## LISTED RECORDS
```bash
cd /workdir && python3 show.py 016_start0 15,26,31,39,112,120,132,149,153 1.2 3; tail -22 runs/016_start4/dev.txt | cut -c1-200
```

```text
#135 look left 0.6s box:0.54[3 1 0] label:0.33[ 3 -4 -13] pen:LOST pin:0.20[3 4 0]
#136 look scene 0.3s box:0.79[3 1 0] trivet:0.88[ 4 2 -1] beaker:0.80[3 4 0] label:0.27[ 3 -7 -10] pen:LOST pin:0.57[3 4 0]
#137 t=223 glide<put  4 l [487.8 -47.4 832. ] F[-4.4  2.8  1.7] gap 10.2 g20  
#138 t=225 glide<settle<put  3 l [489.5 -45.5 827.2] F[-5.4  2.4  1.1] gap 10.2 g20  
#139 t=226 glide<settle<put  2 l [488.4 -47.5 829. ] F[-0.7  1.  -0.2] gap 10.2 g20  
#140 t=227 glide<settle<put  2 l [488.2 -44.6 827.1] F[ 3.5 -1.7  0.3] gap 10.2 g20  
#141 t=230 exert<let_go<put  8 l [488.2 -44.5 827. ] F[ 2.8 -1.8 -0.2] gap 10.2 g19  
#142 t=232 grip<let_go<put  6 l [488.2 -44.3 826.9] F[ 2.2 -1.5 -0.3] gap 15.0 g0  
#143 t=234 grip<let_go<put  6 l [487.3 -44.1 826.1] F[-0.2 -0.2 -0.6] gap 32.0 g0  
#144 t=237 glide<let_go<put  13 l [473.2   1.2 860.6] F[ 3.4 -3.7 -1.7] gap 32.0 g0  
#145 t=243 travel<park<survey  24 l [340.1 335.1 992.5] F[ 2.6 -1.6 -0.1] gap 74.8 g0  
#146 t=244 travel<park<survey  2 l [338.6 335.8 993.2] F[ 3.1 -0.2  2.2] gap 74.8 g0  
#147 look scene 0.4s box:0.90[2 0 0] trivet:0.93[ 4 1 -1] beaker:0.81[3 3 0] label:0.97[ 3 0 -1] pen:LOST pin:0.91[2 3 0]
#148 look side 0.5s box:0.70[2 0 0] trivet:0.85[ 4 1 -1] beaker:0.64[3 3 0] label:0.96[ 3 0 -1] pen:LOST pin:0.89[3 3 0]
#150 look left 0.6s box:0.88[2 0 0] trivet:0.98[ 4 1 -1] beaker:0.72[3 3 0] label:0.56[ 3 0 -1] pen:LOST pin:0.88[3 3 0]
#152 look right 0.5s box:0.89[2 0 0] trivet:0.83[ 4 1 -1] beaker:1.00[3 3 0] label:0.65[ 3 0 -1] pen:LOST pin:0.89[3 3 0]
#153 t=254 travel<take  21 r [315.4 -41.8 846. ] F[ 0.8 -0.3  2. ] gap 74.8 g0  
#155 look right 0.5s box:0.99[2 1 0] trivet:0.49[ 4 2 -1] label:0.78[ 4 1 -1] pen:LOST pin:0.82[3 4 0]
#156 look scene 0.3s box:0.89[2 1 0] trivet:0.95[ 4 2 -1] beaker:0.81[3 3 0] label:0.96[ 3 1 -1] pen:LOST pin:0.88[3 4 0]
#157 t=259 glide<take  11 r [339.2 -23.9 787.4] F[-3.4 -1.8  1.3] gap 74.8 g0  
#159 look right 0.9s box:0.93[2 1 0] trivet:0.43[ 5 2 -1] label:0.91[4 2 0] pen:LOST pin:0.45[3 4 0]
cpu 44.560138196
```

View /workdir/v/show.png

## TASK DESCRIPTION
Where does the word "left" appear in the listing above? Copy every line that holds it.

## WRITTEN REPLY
#135 look left 0.6s box:0.54[3 1 0] label:0.33[ 3 -4 -13] pen:LOST pin:0.20[3 4 0]
#150 look left 0.6s box:0.88[2 0 0] trivet:0.98[ 4 1 -1] beaker:0.72[3 3 0] label:0.56[ 3 0 -1] pen:LOST pin:0.88[3 3 0]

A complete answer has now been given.